Dia da Mãe



Arriscaria a dizer que já ajudei a “construir” duas mães. Não... não sou avô! As mães que eu ajudei a “conceber” foram a minha própria mãe, e a mãe dos meus filhos. Tenho de repescar aqui novamente a expressão de Mia Couto: “Um filho, afinal, é quem dá à luz a sua mãe”.

Mas ao pensar nisto lembro-me outra vez do livro das “ Memórias de Branca Dias” de Miguel Real. Um texto vertiginoso e envolvente, que acabou por me deixar também relativamente marcado pelas passagens relativas aos muito peculiares partos da personagem, recheados dalguns requintes tipo “Kill Bill na maternidade”, por exemplo: «quando não suportava mais as dores e a barriga se me descaia para a terra, eu alçava a unha afilada do mindinho direito e zás, cortava a carne, a matriz abria-se em pregas, e eram eles a sair (...); mas antes, referindo-se ao primeiro parto, até já tinha dito : « eu gritava e chorava ao mesmo tempo, fazendo força, querendo expulsar aquele bubão de carne que me afligia as entranhas, a minha mãe continuava, empurra, empurra, dizia ela e eu fazia força, a carne a rasgar-se-me, os ossos a rangerem, eu empurrava como podia (...) levantei as coxas, queria sair dali, espojar-me na terra, rebolar, (...) guincha que alivia». Chiça!
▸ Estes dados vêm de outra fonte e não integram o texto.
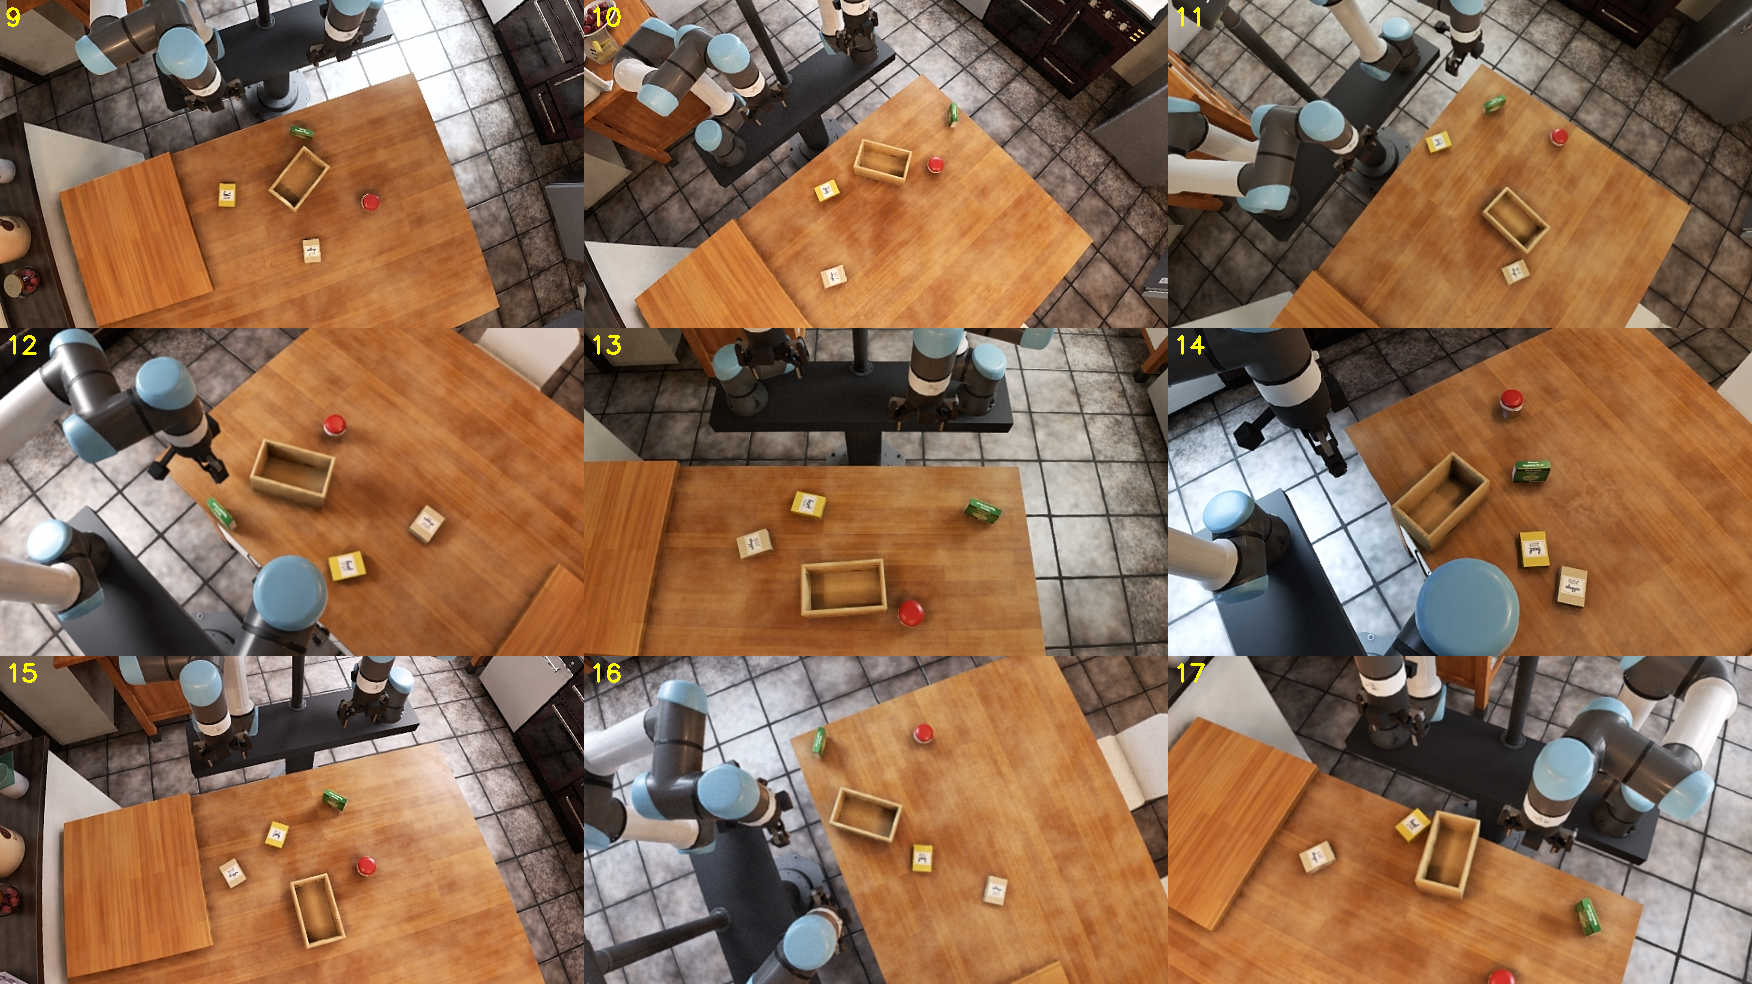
E é nesta altura que eu me retenho numa outra “realidade”, talvez até mais crua que a própria paridura. A “qualidade” de mãe julgo que é acompanhada duma das maiores solidões que a nossa condição nos reserva. Uma mãe é totalmente só na sua circunstância, no seu apego ao filho, na sua dependência dele. Inexoravelmente. Reproduzo aqui talvez o lugar comum por excelência: precisar doutro para ser verdadeiramente só. Nunca a um filho, ou a um pai lhes será revelado esse mistério. Também está na sua condição serem ignorantes daquilo que ajudaram a empreender. E se calhar reféns duma eterna dívida, mas bem camuflada pela famosa “ ordem natural das coisas”. O livro da judia que fugiu para o Brasil explica.